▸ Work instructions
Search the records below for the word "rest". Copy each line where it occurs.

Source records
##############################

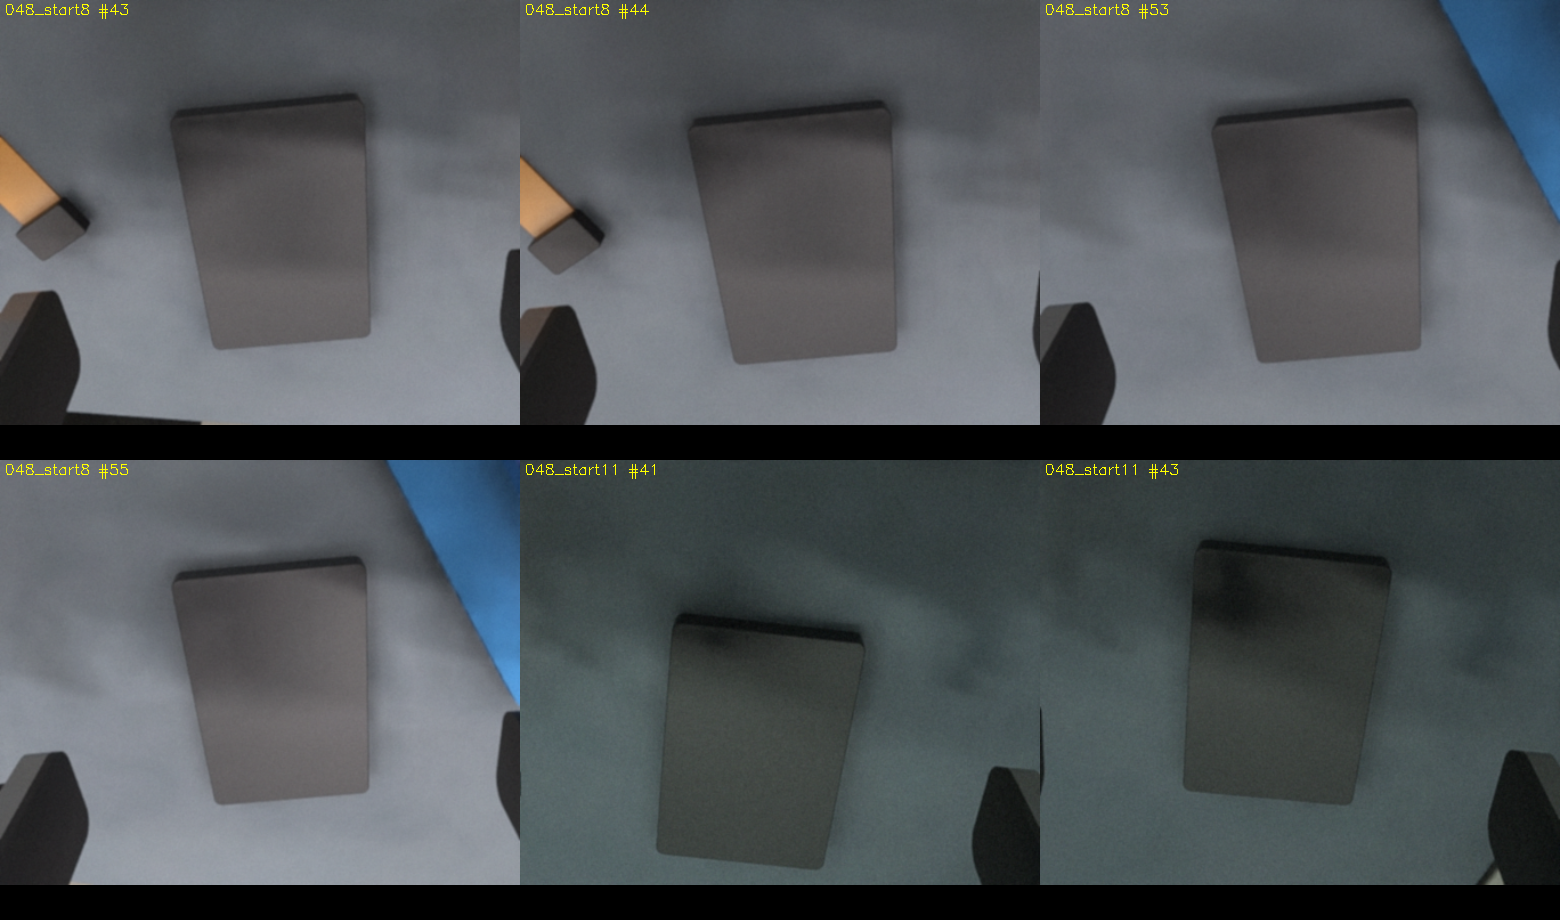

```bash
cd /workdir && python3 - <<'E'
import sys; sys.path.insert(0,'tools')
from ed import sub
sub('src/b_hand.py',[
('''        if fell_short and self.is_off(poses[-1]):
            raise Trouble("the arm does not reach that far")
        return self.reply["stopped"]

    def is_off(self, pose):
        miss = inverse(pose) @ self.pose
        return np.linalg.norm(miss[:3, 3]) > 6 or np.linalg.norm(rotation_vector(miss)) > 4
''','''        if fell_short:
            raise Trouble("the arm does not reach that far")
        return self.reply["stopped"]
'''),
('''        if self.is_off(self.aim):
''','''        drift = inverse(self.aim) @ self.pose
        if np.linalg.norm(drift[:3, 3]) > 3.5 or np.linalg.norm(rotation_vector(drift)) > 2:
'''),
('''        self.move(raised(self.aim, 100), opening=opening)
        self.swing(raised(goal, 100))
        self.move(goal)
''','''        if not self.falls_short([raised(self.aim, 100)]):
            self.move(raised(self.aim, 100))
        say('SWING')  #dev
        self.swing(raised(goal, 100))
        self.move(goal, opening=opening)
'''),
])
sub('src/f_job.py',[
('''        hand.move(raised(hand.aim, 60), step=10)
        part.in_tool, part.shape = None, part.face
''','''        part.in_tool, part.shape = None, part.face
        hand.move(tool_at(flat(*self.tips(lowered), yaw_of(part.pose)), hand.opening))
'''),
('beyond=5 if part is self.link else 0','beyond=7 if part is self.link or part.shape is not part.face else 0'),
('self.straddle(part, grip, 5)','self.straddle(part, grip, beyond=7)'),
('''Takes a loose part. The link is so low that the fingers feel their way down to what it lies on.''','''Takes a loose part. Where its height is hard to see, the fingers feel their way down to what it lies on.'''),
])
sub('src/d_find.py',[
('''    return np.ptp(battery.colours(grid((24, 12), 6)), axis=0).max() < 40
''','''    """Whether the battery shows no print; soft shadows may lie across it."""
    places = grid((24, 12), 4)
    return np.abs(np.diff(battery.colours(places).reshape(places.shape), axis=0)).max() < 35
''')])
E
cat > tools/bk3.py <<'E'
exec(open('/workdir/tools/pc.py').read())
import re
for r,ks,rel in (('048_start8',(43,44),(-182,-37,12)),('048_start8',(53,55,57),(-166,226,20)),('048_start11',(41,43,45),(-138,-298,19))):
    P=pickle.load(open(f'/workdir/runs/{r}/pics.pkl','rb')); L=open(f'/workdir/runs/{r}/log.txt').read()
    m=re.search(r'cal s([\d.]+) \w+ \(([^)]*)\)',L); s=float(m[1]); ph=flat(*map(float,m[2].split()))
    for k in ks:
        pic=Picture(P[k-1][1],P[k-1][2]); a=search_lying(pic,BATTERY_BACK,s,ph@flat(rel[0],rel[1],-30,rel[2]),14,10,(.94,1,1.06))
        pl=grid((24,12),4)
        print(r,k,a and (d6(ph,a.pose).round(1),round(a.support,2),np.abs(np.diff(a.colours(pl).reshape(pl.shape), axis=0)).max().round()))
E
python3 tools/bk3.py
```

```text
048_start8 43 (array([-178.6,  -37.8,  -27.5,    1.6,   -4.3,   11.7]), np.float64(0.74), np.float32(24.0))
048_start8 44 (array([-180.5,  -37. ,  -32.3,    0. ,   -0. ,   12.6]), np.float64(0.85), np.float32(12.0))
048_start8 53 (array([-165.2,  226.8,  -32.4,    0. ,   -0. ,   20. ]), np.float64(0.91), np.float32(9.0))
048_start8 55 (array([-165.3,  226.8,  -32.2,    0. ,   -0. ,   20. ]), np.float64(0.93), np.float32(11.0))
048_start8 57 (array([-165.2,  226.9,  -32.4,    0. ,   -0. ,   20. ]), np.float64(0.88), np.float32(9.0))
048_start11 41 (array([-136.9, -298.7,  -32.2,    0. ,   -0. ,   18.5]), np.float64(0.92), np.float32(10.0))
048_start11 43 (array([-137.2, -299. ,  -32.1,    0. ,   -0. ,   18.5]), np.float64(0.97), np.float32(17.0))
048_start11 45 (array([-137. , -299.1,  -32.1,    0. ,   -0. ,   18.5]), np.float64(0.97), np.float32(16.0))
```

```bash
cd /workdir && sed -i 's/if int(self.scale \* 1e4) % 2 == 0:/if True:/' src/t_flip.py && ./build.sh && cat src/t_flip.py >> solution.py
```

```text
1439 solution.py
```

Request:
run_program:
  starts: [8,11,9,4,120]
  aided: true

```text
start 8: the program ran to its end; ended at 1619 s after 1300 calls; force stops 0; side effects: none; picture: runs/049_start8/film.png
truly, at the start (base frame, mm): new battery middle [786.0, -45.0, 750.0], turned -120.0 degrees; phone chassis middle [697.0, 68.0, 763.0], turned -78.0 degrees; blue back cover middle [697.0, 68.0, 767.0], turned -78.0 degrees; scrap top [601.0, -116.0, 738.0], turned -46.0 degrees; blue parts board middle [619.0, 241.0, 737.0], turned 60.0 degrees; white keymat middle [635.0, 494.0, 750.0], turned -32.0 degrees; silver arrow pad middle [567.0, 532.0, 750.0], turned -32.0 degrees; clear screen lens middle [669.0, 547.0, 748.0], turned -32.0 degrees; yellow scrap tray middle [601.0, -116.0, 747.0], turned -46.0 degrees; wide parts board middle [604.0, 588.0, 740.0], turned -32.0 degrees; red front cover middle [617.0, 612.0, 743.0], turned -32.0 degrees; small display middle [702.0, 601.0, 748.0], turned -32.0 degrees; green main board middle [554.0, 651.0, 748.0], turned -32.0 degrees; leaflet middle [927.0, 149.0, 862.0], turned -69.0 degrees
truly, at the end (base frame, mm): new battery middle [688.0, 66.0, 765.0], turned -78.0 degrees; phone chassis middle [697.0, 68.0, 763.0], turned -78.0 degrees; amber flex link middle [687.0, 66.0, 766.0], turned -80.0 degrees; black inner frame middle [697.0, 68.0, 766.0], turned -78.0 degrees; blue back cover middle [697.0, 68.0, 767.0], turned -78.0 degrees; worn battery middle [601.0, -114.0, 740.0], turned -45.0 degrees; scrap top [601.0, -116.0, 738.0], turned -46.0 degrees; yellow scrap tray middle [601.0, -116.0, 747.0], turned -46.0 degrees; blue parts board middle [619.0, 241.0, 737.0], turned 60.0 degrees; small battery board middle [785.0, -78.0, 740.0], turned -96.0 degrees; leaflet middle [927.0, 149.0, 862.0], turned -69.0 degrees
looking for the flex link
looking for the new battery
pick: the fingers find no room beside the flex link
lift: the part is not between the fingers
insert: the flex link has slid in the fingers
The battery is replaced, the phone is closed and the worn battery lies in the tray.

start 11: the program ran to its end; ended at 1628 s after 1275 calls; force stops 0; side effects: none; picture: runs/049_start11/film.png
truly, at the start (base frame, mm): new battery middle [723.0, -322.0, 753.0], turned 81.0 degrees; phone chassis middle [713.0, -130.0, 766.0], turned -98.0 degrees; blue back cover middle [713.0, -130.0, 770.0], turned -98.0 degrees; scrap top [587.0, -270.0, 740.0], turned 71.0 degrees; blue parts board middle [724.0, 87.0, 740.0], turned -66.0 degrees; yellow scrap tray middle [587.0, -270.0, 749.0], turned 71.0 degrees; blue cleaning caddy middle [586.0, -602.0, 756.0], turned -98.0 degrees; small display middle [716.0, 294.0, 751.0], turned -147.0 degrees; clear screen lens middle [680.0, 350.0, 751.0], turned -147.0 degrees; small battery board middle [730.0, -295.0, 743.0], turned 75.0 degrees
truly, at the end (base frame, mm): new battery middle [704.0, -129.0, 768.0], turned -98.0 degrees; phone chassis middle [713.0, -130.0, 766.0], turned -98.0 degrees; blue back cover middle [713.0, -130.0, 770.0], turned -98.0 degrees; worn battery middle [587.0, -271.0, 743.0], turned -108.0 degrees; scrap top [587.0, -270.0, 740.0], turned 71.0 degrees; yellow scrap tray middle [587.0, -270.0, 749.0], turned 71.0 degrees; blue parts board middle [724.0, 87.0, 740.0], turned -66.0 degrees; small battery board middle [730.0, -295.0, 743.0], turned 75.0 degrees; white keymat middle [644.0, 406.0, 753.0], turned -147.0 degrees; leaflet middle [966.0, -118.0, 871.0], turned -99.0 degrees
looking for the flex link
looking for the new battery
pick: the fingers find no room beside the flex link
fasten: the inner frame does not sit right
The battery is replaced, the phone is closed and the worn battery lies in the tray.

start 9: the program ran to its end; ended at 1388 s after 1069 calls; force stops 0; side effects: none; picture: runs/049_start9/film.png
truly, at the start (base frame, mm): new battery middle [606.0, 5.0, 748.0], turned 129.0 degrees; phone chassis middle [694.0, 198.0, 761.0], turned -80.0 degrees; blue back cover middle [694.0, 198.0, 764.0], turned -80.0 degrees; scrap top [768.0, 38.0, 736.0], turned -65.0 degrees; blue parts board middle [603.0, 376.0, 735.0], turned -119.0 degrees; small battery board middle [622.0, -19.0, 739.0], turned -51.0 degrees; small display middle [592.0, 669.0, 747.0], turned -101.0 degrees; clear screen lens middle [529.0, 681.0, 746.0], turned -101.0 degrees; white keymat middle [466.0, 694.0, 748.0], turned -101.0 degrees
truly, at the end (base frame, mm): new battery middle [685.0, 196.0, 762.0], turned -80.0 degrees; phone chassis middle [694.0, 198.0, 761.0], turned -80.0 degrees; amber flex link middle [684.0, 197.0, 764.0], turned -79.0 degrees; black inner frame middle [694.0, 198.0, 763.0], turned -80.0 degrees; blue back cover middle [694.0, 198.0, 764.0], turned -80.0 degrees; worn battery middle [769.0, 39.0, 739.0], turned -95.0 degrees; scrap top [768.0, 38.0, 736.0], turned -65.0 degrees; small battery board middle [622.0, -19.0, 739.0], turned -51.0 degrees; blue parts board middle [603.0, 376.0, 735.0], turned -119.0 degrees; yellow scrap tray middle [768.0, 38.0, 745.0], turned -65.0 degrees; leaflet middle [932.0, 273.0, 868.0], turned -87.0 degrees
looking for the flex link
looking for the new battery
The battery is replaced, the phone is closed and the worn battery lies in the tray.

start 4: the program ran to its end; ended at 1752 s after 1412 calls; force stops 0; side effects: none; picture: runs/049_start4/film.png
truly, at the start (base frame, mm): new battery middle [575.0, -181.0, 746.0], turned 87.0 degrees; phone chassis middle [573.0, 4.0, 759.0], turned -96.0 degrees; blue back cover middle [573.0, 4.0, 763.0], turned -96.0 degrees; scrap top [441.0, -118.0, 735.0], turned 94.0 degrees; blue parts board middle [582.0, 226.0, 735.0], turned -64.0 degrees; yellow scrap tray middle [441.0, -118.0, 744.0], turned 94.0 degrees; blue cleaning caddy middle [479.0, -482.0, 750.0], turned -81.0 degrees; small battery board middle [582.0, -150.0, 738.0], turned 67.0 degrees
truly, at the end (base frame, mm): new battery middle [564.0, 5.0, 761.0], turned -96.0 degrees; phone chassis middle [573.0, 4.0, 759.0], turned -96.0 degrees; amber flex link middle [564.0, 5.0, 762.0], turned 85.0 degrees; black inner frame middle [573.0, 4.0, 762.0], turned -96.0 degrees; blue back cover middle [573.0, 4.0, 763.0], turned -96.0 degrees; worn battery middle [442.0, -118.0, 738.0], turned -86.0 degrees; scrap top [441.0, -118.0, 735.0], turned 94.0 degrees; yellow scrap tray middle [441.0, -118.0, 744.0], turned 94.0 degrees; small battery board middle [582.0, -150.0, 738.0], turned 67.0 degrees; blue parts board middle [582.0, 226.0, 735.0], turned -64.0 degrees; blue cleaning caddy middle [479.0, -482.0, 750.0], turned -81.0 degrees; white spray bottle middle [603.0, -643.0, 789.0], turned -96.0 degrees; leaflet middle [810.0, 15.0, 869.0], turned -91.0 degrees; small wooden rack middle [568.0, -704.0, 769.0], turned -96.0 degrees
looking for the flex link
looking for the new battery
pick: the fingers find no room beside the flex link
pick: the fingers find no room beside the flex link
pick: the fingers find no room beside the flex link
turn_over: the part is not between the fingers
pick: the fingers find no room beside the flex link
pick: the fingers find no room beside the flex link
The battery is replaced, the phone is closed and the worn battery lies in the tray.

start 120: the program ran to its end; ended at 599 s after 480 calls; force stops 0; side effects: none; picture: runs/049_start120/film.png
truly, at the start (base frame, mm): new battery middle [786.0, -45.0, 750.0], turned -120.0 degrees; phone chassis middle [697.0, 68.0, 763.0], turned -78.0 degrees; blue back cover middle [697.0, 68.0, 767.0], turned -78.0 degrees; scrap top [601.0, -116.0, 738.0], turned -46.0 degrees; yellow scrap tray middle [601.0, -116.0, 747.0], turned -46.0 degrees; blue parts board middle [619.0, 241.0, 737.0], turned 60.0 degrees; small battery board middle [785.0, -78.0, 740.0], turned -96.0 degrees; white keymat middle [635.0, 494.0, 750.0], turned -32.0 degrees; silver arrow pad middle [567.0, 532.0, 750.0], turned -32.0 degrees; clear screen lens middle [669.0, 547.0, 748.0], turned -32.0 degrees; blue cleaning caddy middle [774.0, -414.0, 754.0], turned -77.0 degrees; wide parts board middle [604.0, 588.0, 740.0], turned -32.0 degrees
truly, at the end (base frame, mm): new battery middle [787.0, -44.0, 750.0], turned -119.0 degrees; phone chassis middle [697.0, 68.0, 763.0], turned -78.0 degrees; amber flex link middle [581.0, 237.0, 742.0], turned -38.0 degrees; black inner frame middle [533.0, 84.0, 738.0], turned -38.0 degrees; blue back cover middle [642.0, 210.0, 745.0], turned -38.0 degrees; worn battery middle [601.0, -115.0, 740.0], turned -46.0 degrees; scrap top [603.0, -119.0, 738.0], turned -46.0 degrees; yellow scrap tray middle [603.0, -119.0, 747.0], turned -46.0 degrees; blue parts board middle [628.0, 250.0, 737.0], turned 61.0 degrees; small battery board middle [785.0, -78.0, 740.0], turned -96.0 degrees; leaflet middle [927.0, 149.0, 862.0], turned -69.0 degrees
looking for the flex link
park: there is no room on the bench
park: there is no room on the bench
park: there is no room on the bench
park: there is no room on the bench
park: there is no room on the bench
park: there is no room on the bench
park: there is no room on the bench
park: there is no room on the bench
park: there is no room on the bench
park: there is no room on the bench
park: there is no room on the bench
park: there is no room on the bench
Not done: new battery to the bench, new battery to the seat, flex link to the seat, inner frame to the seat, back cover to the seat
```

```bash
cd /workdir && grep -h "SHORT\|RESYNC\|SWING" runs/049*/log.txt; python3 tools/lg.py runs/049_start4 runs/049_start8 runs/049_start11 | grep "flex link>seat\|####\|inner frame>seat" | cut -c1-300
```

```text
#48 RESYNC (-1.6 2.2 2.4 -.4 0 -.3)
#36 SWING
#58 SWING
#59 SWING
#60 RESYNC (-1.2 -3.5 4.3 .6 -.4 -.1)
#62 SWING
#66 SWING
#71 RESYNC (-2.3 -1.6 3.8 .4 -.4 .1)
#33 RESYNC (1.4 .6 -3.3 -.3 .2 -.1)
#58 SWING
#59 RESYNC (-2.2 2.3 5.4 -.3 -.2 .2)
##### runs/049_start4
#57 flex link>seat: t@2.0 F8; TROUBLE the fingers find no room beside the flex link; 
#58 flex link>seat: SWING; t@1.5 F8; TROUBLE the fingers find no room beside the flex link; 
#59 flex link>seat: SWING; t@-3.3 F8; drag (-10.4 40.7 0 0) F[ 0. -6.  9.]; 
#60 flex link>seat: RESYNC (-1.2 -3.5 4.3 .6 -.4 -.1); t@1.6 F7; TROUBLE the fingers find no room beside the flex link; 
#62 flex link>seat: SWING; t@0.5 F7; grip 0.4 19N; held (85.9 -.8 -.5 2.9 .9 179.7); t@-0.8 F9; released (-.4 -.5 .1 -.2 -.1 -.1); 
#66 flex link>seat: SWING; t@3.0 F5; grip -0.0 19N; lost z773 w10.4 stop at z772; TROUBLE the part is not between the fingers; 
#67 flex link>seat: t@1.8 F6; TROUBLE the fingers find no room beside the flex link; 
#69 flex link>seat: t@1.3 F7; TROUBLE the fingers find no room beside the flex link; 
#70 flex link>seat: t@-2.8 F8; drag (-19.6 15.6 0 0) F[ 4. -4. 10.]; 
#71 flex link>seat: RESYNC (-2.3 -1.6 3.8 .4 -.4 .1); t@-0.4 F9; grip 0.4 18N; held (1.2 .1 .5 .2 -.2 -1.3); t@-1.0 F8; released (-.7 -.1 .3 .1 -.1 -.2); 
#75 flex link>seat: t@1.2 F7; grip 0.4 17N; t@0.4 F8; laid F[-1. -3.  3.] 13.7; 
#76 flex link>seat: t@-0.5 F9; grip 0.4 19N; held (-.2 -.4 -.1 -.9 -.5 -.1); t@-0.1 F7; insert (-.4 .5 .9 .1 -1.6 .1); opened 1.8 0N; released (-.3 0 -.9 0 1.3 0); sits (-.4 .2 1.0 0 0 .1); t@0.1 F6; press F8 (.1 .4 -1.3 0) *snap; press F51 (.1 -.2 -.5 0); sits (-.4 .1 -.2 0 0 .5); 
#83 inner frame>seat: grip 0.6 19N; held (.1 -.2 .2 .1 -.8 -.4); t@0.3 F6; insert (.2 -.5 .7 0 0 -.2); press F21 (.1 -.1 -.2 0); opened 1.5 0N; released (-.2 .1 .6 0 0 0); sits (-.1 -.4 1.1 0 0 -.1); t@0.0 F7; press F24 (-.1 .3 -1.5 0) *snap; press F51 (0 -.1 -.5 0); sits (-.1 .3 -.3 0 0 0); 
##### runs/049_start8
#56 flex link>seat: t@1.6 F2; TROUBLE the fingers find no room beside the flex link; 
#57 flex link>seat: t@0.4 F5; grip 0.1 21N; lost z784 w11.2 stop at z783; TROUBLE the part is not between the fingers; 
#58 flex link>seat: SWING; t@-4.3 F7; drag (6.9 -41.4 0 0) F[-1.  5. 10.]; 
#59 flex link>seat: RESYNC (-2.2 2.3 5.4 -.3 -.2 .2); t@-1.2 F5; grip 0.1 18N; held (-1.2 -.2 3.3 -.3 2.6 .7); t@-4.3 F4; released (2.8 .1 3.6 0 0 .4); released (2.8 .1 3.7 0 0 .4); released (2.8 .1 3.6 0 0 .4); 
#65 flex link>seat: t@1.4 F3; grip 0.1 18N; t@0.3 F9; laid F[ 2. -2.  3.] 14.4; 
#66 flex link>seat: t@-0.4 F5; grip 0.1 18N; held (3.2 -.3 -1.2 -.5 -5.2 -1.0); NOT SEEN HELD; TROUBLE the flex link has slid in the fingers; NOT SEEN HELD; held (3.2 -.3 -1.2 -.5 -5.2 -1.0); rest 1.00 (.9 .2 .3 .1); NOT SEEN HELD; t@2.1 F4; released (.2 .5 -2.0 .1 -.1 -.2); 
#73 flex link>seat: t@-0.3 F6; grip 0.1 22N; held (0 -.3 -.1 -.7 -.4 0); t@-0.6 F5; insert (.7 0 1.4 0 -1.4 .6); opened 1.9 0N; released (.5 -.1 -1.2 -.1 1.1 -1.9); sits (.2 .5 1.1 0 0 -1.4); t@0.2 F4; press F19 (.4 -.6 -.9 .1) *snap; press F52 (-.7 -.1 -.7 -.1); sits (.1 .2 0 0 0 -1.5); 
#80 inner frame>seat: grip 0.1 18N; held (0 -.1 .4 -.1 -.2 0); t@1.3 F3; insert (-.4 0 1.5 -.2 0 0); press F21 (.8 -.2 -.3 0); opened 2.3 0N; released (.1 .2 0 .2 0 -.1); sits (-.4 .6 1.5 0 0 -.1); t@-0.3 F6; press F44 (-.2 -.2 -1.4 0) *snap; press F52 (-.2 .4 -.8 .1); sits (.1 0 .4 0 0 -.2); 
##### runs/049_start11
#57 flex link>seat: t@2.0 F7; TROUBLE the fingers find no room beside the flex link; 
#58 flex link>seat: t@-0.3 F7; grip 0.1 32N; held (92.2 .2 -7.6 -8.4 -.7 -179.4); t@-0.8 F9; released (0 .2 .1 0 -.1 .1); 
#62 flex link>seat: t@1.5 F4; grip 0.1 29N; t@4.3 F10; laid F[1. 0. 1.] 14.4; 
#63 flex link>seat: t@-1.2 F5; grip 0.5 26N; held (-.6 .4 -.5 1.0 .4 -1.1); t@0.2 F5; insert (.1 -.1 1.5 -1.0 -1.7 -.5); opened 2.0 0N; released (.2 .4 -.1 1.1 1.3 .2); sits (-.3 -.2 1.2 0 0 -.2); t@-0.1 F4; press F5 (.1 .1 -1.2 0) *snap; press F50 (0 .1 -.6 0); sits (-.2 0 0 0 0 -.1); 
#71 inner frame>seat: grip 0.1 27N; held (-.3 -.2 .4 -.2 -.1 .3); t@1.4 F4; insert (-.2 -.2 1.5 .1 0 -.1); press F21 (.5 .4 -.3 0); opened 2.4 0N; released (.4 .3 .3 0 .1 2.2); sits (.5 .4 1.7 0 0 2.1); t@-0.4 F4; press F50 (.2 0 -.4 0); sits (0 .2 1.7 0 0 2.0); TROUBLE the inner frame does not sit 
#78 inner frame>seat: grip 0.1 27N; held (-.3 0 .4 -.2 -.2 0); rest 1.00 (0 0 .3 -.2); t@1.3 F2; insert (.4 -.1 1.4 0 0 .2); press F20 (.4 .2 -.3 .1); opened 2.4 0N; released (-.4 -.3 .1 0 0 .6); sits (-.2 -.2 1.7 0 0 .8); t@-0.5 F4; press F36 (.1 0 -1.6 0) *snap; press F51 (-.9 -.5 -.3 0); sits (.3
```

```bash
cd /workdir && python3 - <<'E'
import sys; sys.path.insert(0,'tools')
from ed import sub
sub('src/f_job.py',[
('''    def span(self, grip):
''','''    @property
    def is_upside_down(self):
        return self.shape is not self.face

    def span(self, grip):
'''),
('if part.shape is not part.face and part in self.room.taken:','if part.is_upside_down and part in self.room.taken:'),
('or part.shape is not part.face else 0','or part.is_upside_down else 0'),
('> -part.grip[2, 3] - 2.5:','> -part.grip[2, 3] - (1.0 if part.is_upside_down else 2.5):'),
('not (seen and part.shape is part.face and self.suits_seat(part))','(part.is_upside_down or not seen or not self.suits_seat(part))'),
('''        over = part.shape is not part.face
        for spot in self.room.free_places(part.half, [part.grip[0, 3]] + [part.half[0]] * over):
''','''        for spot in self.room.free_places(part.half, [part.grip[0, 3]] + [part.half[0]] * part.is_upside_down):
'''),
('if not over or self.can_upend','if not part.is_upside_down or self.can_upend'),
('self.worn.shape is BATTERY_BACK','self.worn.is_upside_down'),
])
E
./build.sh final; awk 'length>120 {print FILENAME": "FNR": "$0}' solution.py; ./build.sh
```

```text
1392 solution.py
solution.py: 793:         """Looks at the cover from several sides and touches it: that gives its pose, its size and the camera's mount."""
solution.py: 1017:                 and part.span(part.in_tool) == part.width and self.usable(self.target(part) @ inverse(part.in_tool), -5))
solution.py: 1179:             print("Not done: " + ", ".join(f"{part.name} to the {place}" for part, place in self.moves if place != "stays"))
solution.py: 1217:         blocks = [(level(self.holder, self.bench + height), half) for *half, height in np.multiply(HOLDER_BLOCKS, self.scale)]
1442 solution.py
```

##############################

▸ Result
#66 flex link>seat: t@-0.4 F5; grip 0.1 18N; held (3.2 -.3 -1.2 -.5 -5.2 -1.0); NOT SEEN HELD; TROUBLE the flex link has slid in the fingers; NOT SEEN HELD; held (3.2 -.3 -1.2 -.5 -5.2 -1.0); rest 1.00 (.9 .2 .3 .1); NOT SEEN HELD; t@2.1 F4; released (.2 .5 -2.0 .1 -.1 -.2); 
#78 inner frame>seat: grip 0.1 27N; held (-.3 0 .4 -.2 -.2 0); rest 1.00 (0 0 .3 -.2); t@1.3 F2; insert (.4 -.1 1.4 0 0 .2); press F20 (.4 .2 -.3 .1); opened 2.4 0N; released (-.4 -.3 .1 0 0 .6); sits (-.2 -.2 1.7 0 0 .8); t@-0.5 F4; press F36 (.1 0 -1.6 0) *snap; press F51 (-.9 -.5 -.3 0); sits (.3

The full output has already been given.